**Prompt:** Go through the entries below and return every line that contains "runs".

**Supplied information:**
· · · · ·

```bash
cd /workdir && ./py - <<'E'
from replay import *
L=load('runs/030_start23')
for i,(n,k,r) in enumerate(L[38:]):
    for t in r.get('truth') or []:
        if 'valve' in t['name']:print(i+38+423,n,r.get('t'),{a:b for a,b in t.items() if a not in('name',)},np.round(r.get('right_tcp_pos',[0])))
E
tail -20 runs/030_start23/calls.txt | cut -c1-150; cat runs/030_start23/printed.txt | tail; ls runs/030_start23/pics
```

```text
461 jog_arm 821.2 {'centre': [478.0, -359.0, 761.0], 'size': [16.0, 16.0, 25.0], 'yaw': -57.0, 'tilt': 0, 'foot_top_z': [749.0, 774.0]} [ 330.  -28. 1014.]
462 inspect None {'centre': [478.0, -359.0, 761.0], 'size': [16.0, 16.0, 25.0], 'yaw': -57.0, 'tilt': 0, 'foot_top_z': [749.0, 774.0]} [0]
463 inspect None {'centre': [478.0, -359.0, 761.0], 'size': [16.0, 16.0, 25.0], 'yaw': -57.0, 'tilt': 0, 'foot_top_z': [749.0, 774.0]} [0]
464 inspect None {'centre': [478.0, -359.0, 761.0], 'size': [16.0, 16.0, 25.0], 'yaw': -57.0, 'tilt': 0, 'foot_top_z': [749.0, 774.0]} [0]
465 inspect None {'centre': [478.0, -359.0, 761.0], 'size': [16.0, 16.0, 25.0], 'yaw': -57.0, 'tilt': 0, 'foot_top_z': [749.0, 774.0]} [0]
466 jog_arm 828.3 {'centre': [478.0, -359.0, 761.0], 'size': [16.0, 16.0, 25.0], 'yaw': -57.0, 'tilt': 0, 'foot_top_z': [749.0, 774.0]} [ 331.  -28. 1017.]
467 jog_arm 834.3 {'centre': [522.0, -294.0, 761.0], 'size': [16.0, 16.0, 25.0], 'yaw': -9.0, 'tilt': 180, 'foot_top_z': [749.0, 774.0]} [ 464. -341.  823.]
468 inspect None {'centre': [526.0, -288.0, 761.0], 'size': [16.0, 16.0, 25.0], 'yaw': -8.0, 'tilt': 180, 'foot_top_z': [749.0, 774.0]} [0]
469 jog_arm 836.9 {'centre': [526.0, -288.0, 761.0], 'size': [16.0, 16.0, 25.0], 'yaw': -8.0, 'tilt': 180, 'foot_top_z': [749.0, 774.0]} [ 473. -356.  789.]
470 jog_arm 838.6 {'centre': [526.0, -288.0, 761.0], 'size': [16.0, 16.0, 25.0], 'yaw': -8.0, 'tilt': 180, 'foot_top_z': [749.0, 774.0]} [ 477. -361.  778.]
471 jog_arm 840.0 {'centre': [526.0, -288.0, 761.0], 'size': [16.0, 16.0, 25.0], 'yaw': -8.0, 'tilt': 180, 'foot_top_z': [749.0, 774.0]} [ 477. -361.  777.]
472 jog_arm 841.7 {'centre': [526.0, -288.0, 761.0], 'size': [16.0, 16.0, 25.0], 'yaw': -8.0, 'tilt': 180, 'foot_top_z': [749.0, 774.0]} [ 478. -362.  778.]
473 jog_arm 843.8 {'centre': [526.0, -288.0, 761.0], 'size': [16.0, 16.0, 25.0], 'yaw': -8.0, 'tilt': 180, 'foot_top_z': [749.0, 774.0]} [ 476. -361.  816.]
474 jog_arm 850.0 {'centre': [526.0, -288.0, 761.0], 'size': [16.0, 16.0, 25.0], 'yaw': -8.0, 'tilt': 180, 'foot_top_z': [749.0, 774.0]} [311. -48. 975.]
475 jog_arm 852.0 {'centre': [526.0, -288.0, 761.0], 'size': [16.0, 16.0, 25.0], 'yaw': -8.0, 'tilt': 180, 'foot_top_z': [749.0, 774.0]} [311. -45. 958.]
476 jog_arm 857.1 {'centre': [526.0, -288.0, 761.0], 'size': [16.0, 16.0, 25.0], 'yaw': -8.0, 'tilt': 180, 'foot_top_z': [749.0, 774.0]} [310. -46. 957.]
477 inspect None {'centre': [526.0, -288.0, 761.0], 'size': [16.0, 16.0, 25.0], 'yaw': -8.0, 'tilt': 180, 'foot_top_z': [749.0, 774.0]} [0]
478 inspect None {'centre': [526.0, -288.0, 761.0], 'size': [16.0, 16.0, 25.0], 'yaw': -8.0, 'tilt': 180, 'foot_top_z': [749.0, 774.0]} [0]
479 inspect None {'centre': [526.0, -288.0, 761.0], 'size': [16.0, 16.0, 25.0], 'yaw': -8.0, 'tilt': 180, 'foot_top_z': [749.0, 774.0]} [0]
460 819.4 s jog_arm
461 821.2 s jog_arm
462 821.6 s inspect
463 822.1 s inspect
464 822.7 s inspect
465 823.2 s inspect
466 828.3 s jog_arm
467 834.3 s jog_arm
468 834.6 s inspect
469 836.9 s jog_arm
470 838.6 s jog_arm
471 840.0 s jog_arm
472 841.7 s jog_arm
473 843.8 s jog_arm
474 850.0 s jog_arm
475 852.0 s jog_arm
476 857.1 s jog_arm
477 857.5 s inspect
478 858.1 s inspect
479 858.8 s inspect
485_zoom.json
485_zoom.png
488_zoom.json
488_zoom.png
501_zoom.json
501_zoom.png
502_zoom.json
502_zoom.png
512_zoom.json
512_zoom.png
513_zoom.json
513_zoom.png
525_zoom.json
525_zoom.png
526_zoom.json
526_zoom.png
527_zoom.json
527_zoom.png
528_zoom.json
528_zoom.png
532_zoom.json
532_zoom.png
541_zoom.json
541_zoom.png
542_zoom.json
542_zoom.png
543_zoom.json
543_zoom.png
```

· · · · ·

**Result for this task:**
L=load('runs/030_start23')
tail -20 runs/030_start23/calls.txt | cut -c1-150; cat runs/030_start23/printed.txt | tail; ls runs/030_start23/pics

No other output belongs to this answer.